Budget Pain Abating for Ghana Prompts Longest Cedi Bond Sale

ACCRA (Capital Markets in Africa) – Ghana is selling its longest local-currency bonds as the stabilizing cedi and government steps to rein in a budget shortfall stoke appetite for the West African nation’s debt.

The Finance Ministry gave final guidance of 19.75 percent for the 15-yearcallable bonds and is due to stop accepting bids at 3 p.m. in Accra. Yields on the government’s local debt have fallen in the past month, helping the ministry place 1.4 billion cedis ($320 million) of notes before Friday’s sale in the first three months, up 30 percent from the same period a year earlier.

The offering from the world’s second-biggest cocoa producer comes after Ghana’s central bank cut its benchmark interest rate for the second time in four months on March 27 as the cedi recovered from record lows and inflation slowed to the lowest rate in more than three years. Investors are betting President Nana Akufo-Addo’s government will succeed in enforcing budget discipline after the world’s second-largest cocoa producer shook local marketsat the start of the year when it announced a bigger-than-expected budget gap.

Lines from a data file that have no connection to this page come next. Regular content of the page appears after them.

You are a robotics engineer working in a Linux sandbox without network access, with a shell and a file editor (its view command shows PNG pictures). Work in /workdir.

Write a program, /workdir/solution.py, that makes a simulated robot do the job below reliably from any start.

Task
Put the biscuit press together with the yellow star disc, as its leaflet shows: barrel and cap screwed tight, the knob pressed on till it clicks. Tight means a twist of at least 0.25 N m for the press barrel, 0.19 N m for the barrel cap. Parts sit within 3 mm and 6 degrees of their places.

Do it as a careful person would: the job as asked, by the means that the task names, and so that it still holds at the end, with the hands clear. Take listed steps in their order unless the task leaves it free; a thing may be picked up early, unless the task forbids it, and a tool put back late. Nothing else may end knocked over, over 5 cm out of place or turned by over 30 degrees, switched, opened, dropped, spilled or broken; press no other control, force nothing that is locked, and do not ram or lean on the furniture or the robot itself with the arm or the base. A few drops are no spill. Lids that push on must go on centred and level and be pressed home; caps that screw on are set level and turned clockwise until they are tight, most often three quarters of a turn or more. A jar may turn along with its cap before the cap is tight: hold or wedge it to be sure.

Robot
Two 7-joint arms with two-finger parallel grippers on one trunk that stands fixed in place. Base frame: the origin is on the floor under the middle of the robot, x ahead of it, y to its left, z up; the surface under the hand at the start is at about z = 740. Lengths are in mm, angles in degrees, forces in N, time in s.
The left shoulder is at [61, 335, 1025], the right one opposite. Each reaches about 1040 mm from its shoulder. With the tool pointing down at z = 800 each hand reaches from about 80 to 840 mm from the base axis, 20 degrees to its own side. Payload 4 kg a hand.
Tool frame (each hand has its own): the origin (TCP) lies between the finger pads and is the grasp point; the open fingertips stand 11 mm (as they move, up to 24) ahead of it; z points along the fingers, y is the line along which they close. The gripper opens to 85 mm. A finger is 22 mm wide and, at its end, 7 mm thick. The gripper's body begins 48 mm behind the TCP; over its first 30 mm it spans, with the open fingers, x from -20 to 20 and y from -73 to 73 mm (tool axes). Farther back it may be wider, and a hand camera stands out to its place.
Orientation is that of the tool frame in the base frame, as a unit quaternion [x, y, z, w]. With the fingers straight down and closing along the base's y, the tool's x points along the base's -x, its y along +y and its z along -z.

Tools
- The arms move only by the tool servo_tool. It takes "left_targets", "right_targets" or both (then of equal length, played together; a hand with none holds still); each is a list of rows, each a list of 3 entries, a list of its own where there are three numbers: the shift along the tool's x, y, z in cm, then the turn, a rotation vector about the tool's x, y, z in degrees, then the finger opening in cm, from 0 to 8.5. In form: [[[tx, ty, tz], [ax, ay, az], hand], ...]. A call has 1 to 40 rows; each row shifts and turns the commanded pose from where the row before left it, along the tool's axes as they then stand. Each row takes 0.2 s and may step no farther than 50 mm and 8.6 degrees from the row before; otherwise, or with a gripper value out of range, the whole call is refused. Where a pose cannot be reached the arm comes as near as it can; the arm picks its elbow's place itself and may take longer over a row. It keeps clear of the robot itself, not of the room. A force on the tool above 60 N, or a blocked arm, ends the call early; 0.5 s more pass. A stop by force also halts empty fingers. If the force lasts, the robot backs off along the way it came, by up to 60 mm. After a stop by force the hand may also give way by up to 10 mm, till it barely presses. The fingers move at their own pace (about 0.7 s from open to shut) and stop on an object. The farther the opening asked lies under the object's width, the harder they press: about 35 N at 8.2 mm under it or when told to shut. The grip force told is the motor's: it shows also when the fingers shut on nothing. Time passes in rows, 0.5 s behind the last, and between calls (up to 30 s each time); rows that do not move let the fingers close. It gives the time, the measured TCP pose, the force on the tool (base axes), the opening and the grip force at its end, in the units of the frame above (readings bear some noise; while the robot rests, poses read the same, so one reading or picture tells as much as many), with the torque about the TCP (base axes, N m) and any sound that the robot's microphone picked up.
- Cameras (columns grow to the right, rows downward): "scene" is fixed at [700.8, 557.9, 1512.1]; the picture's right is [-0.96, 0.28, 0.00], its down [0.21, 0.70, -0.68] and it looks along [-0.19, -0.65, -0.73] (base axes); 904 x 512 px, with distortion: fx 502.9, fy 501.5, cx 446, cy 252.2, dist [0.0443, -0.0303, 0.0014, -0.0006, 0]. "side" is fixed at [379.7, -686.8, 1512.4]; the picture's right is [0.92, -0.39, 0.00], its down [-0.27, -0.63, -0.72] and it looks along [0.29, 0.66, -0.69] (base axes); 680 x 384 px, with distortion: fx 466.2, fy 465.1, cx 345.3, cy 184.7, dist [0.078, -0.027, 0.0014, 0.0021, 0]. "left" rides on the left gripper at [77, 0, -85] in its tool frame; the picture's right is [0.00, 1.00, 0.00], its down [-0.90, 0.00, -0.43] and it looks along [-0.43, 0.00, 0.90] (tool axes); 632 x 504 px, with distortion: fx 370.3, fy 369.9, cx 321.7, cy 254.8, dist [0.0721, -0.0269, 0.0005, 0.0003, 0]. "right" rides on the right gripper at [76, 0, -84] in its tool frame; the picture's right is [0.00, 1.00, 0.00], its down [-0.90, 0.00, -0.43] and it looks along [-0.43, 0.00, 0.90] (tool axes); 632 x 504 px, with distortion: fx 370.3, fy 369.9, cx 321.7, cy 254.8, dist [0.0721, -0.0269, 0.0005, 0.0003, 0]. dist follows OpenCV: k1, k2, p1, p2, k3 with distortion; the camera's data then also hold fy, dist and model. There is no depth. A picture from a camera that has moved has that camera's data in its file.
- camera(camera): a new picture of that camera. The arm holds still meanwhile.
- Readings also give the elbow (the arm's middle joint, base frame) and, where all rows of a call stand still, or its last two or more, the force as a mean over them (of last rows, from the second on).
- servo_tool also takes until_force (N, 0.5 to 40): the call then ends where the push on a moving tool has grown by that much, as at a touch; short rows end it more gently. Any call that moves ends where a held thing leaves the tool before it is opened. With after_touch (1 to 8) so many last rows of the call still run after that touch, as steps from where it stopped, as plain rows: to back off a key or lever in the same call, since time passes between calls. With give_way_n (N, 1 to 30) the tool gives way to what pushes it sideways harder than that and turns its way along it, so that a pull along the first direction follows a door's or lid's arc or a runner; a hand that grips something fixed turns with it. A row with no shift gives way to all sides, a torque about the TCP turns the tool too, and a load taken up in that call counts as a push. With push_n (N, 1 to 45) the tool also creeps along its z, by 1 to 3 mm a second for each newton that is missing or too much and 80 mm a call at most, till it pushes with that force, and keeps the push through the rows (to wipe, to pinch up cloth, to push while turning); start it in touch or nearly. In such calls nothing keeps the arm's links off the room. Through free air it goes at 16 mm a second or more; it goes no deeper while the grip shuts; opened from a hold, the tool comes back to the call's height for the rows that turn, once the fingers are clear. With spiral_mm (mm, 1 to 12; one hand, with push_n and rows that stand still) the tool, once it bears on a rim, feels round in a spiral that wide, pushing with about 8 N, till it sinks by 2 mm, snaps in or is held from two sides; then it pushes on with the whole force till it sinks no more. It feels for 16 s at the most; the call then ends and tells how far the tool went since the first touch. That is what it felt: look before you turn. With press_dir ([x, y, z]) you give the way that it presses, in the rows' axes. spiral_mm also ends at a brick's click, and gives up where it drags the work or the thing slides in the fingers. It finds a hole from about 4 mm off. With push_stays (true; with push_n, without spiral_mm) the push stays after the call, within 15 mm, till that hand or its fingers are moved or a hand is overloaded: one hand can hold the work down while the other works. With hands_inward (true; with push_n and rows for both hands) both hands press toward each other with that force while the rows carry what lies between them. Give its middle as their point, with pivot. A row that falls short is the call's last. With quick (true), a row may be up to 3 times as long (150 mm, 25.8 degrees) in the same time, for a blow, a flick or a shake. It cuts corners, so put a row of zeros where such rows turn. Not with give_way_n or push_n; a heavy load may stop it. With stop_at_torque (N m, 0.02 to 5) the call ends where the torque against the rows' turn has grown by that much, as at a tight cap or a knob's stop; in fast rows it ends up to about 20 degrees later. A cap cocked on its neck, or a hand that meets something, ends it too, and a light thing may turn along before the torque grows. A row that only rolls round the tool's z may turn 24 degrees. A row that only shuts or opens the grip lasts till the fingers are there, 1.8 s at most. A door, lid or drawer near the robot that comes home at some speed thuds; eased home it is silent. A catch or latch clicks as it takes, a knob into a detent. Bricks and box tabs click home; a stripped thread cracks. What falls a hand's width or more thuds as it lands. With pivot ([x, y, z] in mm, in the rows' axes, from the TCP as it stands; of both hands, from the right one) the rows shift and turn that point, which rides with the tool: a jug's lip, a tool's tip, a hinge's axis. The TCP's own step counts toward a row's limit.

“The issue in recent years was the over-reliance on short-dated securities, which increased refinancing risk,” Samir Gadio, an Africa strategist at Standard Chartered Bank in London, said by email. “Extending the maturity profile of the curve will alleviate these concerns.”

The Cedi climbed 1.2 percent to 4.3212 per dollar as of 2:37 p.m. in Accra after Ernest Addison was appointed as the nation’s new central bank governor. He replaces Abdul Nashiru Issahaku, who quit this week after only a year in the post, citing personal reasons. Addison is likely “to strike a balance between price stability and economic growth,” according to Courage Martey, an Accra-based economist at Databank Group.

The cedi has rebounded almost 10 percent from a record low at the start of the month after Finance Minister Ken Ofori-Atta announced plans to narrow the fiscal deficit, which was 8.7 percent of gross domestic product in 2016. Inflation has slowed to 13.2 percent from 18.7 percent during Issahaku’s time as governor.